The question was: What is the infimum from $K=\{x ~ |~0 \leq x \lt 1\}$ for the partial order $\{ (x,y) ~ | ~ ( \exists z \in \mathbb{R}_{\geq 0})[x-z=y] \}$ on set $\mathbb{R}$.
This was a question in a math quiz from our prof and the answer was $1$ but I don't get it why. I thought the infimum doesn't exist here. Can somebody explain it to me?
On
Looking at the partial order, $x$ is related to $y$, if there exists $z\geq 0$, such that $x-z=y$. We can demystify this relation by noting that this is equivalent to saying: $x$ is related to $y$, if $x\geq y$, where "$\geq$" denotes the usual order on the real numbers.
In short, $x$ is smaller than or equal to $y$ in the new order, if $x$ is greater than or equal to $y$ in the usual order.
The infimum of the set $K$ under the new order will thus be equal to the supremum of the set $K$ under the usual order, and this supremum is $1$.
Let $R$ be the partial order in question. For convenience write $x\preceq y$ if and only if $\langle x,y\rangle\in R$. Then $x\preceq y$ if and only if there is a $z\in\Bbb R_{\ge 0}$ such that $x-z=y$. But this is the case if and only if $x\ge y$, so for any $x,y\in\Bbb R$ we have $x\preceq y$ if and only if $x\ge y$. Thus, $\preceq$ is not just a partial order: it’s a linear (or total) order on $\Bbb R$. In fact, it’s simply the usual order $\ge$, the reverse of $\le$, so the infimum of a set with respect to $\preceq$ is the same as the supremum of the set with respect to $\le$. In the case of the set $K$, this is $1$.
If in doubt, you can check this directly against the definition.
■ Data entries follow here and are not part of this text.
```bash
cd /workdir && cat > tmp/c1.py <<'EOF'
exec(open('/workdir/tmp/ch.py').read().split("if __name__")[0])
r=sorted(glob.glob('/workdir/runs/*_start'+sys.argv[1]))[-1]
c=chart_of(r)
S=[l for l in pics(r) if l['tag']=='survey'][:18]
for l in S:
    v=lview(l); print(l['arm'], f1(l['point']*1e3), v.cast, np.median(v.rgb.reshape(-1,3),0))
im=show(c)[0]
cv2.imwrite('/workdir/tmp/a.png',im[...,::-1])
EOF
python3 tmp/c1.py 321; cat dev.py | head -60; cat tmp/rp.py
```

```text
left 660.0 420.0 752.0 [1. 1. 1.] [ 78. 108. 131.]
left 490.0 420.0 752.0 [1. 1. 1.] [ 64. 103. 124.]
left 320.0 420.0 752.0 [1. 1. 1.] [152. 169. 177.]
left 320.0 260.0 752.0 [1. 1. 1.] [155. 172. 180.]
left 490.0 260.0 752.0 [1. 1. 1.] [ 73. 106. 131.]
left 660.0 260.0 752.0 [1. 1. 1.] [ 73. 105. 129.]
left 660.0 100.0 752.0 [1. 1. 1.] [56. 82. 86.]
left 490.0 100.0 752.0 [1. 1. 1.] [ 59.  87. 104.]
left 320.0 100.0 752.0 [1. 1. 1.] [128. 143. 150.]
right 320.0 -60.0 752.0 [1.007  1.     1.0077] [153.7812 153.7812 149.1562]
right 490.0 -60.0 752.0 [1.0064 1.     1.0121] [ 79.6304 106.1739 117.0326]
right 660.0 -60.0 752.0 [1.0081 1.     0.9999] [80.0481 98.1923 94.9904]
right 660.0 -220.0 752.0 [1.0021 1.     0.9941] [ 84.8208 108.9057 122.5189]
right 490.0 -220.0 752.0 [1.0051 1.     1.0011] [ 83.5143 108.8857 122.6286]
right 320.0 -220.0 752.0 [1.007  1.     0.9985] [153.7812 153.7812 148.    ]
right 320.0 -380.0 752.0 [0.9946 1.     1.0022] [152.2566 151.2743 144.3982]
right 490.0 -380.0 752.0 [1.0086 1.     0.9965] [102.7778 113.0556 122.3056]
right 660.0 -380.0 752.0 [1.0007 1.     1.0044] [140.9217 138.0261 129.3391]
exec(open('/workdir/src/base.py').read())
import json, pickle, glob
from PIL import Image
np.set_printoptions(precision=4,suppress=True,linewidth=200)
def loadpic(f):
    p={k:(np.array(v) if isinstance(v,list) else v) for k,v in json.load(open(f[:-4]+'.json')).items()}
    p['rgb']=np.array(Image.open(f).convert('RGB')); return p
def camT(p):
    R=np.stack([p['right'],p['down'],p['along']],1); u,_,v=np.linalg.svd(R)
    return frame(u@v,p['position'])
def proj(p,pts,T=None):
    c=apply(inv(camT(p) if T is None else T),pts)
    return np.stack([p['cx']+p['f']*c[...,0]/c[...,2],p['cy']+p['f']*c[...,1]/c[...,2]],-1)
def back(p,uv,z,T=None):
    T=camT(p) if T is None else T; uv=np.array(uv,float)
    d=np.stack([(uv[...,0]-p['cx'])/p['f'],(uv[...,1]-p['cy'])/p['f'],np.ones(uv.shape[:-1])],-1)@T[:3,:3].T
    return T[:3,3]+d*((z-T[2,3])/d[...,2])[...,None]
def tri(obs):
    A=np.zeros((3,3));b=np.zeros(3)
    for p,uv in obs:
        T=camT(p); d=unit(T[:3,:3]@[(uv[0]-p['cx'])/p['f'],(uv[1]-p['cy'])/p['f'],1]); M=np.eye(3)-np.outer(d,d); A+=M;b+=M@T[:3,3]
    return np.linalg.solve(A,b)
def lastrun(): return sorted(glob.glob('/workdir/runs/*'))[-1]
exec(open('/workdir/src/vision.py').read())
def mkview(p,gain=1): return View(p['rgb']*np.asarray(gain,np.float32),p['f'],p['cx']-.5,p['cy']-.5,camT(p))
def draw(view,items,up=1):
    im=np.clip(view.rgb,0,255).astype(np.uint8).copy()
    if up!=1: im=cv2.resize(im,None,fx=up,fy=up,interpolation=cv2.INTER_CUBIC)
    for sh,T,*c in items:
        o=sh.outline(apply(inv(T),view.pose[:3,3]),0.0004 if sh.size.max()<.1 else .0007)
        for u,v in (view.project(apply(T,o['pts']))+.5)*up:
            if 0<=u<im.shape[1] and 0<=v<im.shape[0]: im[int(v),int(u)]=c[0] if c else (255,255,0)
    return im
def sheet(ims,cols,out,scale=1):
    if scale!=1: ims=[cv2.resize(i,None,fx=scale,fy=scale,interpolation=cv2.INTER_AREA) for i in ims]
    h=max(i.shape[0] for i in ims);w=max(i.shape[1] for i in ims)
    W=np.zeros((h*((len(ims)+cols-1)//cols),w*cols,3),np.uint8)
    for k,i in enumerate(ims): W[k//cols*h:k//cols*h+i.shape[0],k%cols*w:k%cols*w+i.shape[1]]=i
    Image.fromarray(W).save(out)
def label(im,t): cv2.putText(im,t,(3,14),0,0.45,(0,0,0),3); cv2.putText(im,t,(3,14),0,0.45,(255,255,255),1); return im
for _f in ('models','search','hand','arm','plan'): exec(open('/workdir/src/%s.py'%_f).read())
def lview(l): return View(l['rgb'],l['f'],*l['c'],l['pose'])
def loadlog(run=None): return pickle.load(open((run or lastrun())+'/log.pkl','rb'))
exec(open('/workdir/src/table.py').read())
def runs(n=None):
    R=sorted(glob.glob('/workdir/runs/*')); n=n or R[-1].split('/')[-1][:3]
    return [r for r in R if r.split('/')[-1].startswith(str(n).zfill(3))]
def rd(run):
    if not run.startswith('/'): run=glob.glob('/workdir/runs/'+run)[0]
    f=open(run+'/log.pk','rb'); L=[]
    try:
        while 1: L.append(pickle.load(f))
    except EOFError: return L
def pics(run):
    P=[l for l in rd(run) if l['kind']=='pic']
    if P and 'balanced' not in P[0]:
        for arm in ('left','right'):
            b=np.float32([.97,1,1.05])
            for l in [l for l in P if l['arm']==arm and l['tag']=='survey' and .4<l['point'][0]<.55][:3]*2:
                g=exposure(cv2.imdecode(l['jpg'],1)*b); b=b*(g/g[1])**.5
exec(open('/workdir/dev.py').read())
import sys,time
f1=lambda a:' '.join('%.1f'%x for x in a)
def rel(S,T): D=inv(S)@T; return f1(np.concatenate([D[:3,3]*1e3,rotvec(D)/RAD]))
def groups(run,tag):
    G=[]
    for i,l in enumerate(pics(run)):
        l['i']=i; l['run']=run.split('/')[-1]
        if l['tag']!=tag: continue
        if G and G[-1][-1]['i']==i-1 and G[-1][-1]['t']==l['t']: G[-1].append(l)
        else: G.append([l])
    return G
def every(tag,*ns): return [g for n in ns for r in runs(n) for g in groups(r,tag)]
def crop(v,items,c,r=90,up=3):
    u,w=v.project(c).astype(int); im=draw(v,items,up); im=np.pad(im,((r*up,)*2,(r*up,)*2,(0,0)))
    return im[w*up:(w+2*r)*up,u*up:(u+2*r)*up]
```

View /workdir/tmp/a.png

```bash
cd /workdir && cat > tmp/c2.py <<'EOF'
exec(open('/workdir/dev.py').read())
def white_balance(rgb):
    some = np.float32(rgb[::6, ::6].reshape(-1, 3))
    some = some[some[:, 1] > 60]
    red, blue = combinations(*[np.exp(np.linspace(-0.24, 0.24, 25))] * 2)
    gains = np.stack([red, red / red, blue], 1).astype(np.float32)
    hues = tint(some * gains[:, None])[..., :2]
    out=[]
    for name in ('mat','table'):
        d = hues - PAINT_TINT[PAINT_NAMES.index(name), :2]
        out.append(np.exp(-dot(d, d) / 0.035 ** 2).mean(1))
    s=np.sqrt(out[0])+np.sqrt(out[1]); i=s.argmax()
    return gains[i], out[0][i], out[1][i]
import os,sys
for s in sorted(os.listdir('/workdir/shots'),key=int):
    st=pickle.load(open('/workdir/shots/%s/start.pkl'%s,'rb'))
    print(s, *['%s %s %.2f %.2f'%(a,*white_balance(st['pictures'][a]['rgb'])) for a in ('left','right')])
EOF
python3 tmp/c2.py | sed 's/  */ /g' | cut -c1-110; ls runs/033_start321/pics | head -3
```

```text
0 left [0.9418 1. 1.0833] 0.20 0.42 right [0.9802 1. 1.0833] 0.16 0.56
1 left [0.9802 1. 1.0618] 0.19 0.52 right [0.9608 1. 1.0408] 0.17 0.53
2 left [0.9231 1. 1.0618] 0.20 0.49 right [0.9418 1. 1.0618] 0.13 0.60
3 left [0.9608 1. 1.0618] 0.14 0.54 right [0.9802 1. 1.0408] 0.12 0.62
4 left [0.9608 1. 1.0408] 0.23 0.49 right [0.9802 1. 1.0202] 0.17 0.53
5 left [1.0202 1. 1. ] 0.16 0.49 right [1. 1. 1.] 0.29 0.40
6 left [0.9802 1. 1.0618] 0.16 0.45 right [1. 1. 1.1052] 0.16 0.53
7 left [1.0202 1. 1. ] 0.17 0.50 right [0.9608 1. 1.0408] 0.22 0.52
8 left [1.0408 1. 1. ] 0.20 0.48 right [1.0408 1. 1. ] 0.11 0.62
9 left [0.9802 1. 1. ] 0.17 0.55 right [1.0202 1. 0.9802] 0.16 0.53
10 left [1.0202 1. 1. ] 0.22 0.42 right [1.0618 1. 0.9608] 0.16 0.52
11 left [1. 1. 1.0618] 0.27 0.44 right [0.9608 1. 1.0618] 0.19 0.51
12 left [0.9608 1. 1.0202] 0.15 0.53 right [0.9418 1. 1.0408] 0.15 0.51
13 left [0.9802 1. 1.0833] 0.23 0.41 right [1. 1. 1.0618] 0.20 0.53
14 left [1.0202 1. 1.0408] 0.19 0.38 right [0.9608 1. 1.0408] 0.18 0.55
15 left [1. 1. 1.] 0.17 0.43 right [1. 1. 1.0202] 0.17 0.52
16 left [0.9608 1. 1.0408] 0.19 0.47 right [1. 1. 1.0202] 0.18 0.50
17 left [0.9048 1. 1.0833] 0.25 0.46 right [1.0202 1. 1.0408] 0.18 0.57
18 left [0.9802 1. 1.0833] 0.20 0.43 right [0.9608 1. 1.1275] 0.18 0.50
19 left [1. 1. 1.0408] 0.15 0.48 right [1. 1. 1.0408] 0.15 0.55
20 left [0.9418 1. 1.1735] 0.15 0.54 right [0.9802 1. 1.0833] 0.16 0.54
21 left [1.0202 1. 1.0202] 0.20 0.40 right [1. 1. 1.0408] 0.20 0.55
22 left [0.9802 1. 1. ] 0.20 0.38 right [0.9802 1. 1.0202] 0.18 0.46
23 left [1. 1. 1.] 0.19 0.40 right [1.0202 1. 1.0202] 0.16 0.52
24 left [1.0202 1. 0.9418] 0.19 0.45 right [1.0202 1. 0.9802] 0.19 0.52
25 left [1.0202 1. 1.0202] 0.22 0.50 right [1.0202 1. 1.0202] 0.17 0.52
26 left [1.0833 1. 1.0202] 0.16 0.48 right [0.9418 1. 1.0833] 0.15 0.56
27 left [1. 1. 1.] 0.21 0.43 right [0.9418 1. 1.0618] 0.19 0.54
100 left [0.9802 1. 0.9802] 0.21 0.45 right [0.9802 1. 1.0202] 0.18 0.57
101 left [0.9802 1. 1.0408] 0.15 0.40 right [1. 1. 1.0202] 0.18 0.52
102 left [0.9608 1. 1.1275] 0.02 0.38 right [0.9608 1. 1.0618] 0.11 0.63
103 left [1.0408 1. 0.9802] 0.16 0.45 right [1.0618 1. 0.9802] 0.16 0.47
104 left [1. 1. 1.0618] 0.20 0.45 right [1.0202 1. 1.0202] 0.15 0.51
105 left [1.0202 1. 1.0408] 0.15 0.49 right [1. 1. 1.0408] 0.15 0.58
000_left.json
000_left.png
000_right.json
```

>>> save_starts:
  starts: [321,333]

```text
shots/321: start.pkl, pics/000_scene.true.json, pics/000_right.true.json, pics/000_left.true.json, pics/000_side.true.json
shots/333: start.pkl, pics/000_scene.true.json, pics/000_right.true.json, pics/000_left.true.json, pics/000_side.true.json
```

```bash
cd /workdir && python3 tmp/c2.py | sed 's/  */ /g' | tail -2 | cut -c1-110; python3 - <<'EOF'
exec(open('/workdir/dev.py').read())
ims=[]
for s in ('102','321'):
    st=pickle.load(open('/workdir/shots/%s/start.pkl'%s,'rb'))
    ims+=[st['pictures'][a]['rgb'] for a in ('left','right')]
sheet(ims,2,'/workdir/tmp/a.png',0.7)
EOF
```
First, is $1$ a lower bound for $K$ with respect to $\preceq$? Yes: $1\ge x$ for each $x\in K$, so $1\preceq x$ for each $x\in K$. On the other hand, suppose that $b$ is a lower bound for $K$ with respect to $preceq$. Then $b\preceq x$ for each $x\in K$, so $b\ge x$ for each $x\in K$, and therefore $b\ge 1$. But then $b\preceq 1$, so $1$ is indeed the greatest lower bound for $K$ with respect to $\preceq$, i.e., its $\preceq$-infimum.